World Bank’s Global Economic Prospects, June 2023

The world economy still “in a precarious state”.

Freepik

The comprehensive analysis, written by the team headed by Ayhan Kose, is here.

 

After growing 3.1 percent last year, the global economy is set to slow substantially in 2023, to 2.1 percent, amid continued monetary policy tightening to rein in high inflation, before a tepid recovery in 2024, to 2.4 percent. Tight global financial conditions and subdued external demand are expected to weigh on growth across emerging market and developing economies (EMDEs). Inflation has been persistent but is projected to decline gradually as demand weakens and commodity prices moderate, provided longer-term inflation expectations remain anchored. Global growth could be weaker than anticipated in the event of more widespread banking sector stress, or if more persistent inflation pressures prompt tighter-than-expected monetary policy. Weak growth prospects and heightened risks in the near term compound a long-term slowdown in potential growth. This difficult context highlights a multitude of policy challenges. Recent bank failures call for a renewed focus on global financial regulatory reform. Global cooperation is also necessary to accelerate the clean energy transition, mitigate climate change, and provide debt relief for the rising number of countries experiencing debt distress.
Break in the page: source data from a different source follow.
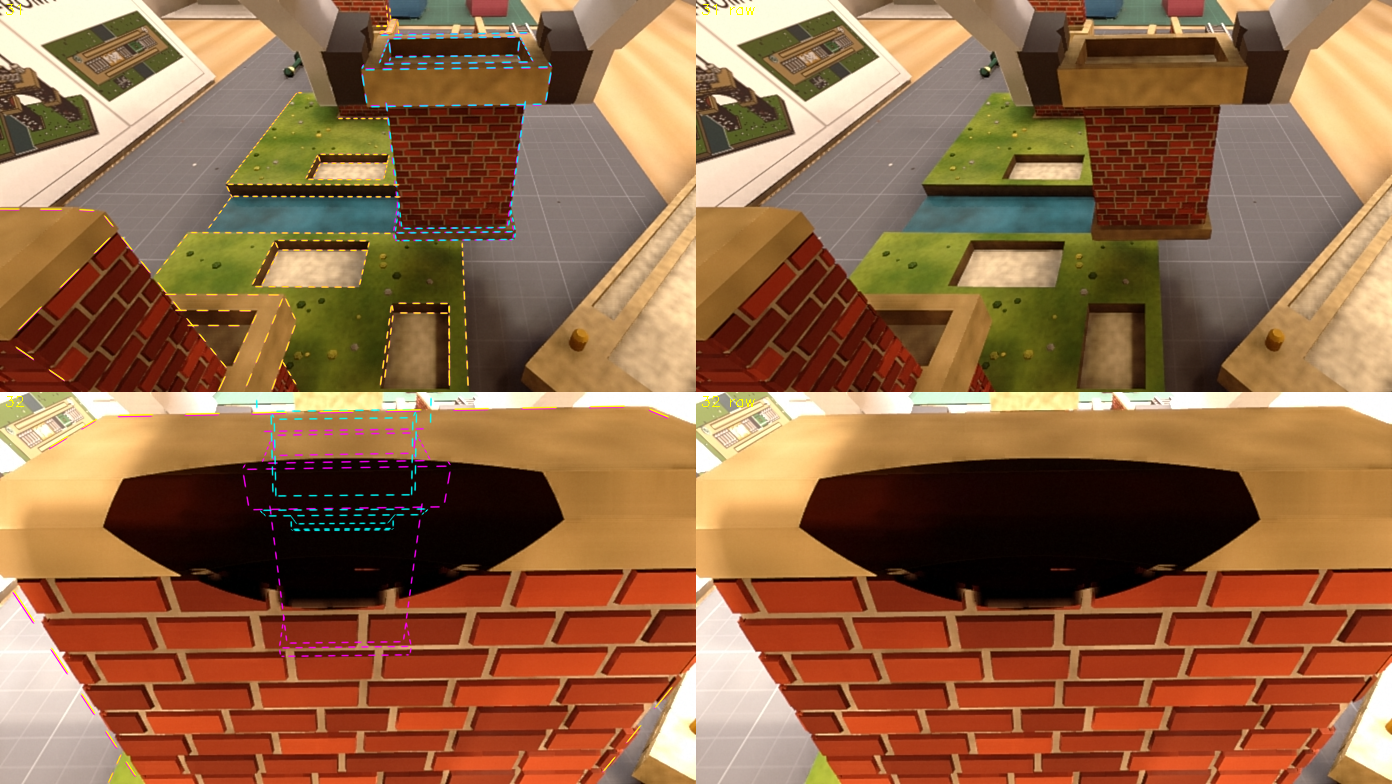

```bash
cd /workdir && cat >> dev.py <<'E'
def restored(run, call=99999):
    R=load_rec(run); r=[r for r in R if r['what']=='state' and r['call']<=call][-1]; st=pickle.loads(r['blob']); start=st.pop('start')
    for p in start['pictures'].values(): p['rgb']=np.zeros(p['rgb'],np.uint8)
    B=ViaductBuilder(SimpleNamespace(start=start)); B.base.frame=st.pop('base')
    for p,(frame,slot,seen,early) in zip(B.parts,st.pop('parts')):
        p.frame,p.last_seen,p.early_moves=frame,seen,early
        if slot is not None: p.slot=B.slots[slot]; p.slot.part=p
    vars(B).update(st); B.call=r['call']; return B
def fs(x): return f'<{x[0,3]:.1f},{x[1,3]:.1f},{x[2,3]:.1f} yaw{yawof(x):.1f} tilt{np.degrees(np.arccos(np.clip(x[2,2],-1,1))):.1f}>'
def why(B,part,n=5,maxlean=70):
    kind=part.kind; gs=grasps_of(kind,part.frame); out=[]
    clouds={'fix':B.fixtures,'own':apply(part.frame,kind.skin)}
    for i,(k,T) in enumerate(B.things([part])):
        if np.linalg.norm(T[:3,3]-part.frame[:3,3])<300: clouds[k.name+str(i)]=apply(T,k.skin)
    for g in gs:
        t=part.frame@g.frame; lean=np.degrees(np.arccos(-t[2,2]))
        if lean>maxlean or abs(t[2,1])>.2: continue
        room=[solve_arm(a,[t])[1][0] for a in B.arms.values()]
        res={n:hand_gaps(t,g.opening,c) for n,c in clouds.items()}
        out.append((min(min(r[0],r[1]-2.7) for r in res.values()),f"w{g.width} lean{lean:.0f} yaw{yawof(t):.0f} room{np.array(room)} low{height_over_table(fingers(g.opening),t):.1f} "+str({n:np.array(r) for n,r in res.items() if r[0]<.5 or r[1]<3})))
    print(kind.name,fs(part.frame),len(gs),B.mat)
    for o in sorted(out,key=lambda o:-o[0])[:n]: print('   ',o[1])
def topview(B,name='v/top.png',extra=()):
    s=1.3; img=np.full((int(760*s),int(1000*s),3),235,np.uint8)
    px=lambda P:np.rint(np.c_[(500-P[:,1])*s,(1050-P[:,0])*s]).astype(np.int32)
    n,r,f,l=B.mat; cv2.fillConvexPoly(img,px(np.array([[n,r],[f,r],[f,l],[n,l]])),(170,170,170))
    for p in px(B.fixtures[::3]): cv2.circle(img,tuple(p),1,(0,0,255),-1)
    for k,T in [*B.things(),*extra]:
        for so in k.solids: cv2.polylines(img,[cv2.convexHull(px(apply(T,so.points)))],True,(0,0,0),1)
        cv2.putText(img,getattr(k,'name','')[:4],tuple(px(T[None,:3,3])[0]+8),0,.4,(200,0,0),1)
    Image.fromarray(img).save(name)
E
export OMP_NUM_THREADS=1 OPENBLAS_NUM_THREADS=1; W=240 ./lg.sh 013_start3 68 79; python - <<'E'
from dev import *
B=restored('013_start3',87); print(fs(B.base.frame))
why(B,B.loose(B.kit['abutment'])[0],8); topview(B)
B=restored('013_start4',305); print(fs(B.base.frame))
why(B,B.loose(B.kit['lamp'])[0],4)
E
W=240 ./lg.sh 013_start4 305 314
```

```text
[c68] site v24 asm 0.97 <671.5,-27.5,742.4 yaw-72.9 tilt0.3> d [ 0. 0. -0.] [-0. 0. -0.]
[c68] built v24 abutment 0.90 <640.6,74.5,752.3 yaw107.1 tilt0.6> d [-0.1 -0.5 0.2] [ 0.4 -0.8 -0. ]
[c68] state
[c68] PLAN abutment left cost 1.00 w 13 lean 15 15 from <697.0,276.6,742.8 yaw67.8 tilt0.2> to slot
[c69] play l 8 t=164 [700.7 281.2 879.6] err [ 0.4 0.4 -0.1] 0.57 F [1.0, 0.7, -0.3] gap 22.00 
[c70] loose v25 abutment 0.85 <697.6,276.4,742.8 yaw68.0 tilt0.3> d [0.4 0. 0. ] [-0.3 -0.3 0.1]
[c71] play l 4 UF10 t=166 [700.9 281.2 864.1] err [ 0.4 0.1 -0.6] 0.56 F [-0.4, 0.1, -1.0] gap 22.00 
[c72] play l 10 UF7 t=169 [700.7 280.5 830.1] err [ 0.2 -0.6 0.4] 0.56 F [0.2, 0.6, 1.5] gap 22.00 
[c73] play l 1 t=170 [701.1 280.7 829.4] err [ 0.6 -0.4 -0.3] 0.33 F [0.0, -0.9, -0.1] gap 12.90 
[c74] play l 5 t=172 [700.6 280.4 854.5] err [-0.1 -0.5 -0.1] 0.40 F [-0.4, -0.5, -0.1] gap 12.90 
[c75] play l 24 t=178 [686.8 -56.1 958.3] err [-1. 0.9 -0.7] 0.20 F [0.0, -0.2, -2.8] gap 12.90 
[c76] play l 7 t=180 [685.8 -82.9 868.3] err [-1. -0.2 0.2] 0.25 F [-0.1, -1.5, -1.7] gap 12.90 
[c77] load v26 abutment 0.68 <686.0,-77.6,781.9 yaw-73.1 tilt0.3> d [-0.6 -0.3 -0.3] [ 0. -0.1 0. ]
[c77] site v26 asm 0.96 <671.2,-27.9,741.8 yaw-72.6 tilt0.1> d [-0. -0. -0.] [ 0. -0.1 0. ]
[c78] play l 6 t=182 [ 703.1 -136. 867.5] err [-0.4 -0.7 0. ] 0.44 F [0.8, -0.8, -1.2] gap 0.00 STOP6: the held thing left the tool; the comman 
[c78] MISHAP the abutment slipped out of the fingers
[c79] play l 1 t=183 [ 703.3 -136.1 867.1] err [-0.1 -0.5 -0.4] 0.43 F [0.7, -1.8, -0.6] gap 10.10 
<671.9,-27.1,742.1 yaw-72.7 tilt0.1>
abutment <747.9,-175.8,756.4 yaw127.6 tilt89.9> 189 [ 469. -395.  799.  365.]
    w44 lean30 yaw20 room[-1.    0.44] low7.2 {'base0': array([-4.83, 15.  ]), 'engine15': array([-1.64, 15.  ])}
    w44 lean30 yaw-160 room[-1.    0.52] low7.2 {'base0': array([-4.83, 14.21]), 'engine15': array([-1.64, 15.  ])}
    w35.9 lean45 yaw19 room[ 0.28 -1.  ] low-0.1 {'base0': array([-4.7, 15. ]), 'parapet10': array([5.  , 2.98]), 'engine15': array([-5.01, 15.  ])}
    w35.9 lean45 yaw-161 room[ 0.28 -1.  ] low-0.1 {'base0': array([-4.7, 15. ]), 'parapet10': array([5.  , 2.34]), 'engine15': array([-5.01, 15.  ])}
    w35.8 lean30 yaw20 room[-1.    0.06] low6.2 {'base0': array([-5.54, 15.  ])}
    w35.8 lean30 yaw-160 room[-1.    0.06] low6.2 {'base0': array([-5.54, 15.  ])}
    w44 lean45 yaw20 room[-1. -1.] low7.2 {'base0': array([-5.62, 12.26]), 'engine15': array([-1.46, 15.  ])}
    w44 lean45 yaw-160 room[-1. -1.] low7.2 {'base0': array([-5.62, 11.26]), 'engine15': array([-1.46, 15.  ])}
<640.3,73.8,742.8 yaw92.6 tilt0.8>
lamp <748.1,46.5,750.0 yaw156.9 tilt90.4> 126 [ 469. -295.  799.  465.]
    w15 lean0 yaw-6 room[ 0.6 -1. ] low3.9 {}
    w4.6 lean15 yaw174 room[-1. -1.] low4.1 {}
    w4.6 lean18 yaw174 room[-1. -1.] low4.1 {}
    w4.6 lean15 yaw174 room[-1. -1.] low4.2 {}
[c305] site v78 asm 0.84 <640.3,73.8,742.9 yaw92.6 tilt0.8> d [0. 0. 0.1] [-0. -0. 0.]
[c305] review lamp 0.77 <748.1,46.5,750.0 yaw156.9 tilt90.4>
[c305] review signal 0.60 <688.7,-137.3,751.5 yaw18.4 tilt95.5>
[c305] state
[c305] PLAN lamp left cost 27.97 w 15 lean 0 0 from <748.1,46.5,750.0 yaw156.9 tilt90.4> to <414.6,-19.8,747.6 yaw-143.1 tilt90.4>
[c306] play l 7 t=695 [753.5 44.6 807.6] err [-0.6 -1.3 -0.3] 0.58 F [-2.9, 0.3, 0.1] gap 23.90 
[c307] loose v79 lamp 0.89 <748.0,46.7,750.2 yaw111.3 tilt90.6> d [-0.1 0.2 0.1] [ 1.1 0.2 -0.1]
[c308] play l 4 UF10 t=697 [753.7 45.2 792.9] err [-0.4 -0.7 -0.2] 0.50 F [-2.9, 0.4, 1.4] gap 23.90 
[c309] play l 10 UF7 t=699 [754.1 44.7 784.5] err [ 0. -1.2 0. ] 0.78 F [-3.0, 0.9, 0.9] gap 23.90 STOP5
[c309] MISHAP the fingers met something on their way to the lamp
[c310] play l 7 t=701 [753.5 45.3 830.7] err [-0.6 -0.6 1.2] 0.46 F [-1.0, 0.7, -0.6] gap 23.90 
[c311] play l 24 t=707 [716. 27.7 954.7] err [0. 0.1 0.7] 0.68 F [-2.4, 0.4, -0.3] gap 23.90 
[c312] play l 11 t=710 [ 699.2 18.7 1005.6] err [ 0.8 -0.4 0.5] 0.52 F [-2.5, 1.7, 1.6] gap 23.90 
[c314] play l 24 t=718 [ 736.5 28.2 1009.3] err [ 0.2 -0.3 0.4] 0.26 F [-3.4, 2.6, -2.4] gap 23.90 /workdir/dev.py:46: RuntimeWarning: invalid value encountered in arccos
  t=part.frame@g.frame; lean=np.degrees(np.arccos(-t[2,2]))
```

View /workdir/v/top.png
At the national level, it is imperative to implement credible policies to contain inflation and ensure macroeconomic and financial stability, as well as undertake reforms to set the foundations for a robust, sustainable, and inclusive development path.

One particularly interesting chapter examines spillovers of US monetary policy and interest rates to the rest-of-the-world (written by Carlos Arteta, Steve Kamin, and Franz Ulrich Ruch).

The rapid rise in interest rates in the United States poses a significant challenge to emerging market and developing economies (EMDEs). As the Federal Reserve has pivoted toward a more hawkish stance to rein in inflation, a substantial part of the sharp increases in U.S. interest rates since early 2022 has been driven by shocks that capture changes in perceptions of the Fed’s reaction function. These reaction shocks are associated with especially adverse financial market effects in EMDEs, including a higher likelihood of experiencing a financial crisis. Their effects also appear to be more pronounced in EMDEs with greater economic vulnerabilities. These findings suggest that major central banks can alleviate adverse spillovers through proper communication that clarifies their reaction functions. They also highlight that EMDEs need to adjust macroeconomic and financial policies to mitigate the negative impact of rising global and U.S. interest rates.

A key figure, showing how different shocks have different implications for EMDEs, is shown below.

The entire report is here.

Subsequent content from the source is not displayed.